What is the National Pension Scheme (NPS) lock in period?

Retirement planning is a crucial step towards achieving financial independence. The National Pension Scheme (NPS) is widely regarded as an effective tool for building a secure retirement fund. A significant aspect of this scheme is the NPS lock-in period, which is essential in shaping your long-term savings strategy.

What is the NPS lock-in period?


The NPS lock-in period refers to the duration during which your investments are inaccessible until you turn 60. This structure ensures that your funds remain secure for retirement purposes. However, NPS offers some flexibility with partial withdrawals provided you should be invested in NPS for at least three years. You can withdraw up to 25% of your contributions for specific purposes like higher education, marriage, home purchase, or treating critical illnesses. Throughout the investment tenure, you can make partial withdrawals up to three times, with a minimum gap of at least five years between each withdrawal.

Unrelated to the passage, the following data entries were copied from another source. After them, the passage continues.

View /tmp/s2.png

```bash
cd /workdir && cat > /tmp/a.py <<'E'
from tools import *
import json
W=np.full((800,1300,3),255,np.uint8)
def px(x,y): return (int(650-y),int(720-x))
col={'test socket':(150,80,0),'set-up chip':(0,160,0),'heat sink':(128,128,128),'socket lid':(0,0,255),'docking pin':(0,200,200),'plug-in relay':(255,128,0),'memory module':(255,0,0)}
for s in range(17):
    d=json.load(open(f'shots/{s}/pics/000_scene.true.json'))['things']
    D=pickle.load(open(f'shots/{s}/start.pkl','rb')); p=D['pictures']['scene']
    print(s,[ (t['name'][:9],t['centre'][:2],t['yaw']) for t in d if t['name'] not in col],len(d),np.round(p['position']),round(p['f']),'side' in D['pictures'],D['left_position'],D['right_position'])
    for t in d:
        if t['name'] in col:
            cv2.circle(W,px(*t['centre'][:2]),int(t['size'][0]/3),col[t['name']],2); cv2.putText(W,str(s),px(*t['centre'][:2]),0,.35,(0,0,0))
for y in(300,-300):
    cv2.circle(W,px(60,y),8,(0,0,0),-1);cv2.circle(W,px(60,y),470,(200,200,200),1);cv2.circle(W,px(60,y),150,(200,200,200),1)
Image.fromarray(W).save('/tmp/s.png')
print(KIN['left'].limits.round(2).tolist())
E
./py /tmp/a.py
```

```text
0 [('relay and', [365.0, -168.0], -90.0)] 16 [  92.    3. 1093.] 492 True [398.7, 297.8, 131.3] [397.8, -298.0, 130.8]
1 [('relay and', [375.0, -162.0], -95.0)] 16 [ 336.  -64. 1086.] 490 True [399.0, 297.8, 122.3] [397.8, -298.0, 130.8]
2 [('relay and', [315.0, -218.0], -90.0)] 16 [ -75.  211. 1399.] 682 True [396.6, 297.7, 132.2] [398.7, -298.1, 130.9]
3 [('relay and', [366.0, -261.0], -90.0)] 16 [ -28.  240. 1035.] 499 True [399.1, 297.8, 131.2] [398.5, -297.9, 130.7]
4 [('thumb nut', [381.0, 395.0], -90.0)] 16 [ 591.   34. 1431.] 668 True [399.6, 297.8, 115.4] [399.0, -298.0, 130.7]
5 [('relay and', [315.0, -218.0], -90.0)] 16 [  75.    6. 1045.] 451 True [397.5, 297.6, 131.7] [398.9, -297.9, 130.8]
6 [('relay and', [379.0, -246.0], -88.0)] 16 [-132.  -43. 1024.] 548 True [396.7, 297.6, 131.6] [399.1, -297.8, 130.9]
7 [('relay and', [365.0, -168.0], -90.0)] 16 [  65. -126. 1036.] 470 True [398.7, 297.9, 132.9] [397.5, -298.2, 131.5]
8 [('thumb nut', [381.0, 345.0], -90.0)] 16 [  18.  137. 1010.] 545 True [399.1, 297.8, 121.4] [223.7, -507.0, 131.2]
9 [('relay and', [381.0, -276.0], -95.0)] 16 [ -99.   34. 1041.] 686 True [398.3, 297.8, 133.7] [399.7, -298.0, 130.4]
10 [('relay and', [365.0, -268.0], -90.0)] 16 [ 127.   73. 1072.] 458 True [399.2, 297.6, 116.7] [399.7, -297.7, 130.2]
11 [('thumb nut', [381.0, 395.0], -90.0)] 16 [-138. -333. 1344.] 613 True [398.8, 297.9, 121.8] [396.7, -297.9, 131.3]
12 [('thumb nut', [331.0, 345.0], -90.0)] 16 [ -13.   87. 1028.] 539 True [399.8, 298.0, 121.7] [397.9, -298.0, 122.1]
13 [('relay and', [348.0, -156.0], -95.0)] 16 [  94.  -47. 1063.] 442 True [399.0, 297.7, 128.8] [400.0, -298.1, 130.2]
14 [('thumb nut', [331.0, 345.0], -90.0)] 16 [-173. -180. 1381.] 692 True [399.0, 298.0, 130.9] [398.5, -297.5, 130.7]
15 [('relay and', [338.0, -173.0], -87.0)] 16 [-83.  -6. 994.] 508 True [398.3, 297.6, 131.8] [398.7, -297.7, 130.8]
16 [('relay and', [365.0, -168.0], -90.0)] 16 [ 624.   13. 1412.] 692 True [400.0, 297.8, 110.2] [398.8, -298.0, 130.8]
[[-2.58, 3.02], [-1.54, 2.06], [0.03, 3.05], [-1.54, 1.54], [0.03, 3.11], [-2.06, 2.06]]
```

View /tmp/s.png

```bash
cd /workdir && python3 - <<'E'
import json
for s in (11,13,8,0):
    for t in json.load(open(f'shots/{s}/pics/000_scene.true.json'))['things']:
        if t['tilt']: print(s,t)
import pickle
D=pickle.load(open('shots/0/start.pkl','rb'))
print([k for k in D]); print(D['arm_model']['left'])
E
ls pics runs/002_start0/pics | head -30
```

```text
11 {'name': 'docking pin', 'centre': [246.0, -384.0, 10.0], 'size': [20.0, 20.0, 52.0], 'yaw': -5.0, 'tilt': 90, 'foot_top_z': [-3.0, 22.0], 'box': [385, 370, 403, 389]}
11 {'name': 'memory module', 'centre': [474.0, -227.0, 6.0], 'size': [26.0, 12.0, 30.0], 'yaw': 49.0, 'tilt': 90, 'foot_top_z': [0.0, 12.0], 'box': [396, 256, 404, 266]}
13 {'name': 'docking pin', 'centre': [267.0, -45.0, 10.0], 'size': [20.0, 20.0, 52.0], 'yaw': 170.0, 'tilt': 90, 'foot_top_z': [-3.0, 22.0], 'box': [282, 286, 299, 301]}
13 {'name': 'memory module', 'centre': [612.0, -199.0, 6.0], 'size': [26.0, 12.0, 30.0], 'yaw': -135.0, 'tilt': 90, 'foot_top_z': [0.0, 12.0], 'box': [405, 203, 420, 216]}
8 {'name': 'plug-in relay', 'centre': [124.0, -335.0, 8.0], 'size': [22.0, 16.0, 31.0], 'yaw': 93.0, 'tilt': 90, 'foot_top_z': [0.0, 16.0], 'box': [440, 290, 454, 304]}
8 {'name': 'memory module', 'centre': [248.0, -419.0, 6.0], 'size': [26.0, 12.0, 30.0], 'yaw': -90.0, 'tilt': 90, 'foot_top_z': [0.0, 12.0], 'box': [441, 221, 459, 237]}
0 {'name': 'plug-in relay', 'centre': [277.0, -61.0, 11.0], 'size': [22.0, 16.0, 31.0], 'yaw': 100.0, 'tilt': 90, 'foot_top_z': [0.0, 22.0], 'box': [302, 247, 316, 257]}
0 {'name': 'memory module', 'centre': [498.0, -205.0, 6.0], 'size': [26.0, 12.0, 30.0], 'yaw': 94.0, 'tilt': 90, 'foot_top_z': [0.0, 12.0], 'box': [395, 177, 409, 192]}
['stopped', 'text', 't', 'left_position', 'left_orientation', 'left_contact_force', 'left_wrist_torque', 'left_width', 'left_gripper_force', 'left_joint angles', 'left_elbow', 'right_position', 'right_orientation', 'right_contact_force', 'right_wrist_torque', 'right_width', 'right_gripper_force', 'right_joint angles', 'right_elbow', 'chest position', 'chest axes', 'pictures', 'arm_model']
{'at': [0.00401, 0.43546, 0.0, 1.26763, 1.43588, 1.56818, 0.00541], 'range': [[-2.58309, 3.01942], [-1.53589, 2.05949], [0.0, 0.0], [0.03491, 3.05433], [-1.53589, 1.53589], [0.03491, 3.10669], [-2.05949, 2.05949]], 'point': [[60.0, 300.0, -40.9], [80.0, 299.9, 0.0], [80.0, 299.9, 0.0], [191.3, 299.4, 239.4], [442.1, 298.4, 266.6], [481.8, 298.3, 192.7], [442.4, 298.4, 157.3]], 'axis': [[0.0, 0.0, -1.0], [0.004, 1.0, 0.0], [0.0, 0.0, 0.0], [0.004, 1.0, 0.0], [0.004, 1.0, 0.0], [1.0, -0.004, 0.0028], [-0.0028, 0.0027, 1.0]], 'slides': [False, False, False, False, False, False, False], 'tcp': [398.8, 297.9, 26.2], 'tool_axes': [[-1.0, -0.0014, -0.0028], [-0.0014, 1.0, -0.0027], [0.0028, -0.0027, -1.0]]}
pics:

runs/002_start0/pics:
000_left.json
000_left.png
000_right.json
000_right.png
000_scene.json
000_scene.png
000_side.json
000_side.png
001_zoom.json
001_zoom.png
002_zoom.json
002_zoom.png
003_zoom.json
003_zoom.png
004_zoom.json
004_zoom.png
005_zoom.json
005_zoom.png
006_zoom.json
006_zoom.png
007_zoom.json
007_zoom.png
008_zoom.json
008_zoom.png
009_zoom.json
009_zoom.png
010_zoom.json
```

Benefits and implications of the NPS lock-in period


  • Returns: NPS investments are diversified across equities, government bonds, and corporate debt, offering returns linked to market performance. The NPS lock-in period allows your investments to compound over time, mitigating short-term market volatility and enhancing long-term growth.
  • Risk management: With a longer investment horizon, the National Pension Scheme lock-in period helps to smooth out market fluctuations, allowing your investments to recover and grow consistently over time.
  • Regulation: The NPS lock-in period is governed by the Pension Fund Regulatory and Development Authority (PFRDA), ensuring that your investments are managed with a focus on prudence, long-term growth, and security.
  • Flexibility: Despite the extended lock-in, NPS provides significant flexibility. Subscribers can choose between active and auto investment options and can switch between different pension fund managers. This flexibility enables you to tailor your retirement planning to match your risk tolerance and financial objectives, even within the NPS locking period.
  • Tax benefits: The NPS lock-in period is accompanied by attractive tax benefits under various sections of the Income Tax Act. These deductions can substantially reduce your taxable income, helping you save more as you build your retirement corpus.

Taxation Benefits of NPS


  • Section 80CCD(1): Contributions made by employees towards NPS are eligible for a tax deduction of up to ₹1.5 lakh under Section 80CCD(1), within the overall ceiling of Section 80C.
  • Section 80CCD(1B): Additionally, an extra deduction of ₹50,000 is available under Section 80CCD(1B) for voluntary contributions to NPS, over and above the Section 80C limit.
  • Section 80CCD(2): Employer contributions to your NPS account, up to 10% of your salary (Basic + DA), are also deductible from your taxable income. This deduction is in addition to the ₹1.5 lakh limit under Section 80C, providing significant tax-saving opportunities.

NPS annuity


Upon reaching the age of 60, the accumulated pension wealth is partially used to purchase an annuity plan, which provides a regular income during retirement. At least 40% of the corpus must be allocated for this purpose, while the remaining 60% can be withdrawn as a lump sum, which is tax-free.

Also Read: How to invest in NPS (National Pension System)?

Conclusion


The NPS lock-in period is a vital feature that ensures the growth and security of your retirement fund. It encourages disciplined long-term savings, offers the potential for significant returns, and provides valuable tax benefits. By understanding and planning around this lock-in period, you can make the most of your NPS investment and secure your financial future.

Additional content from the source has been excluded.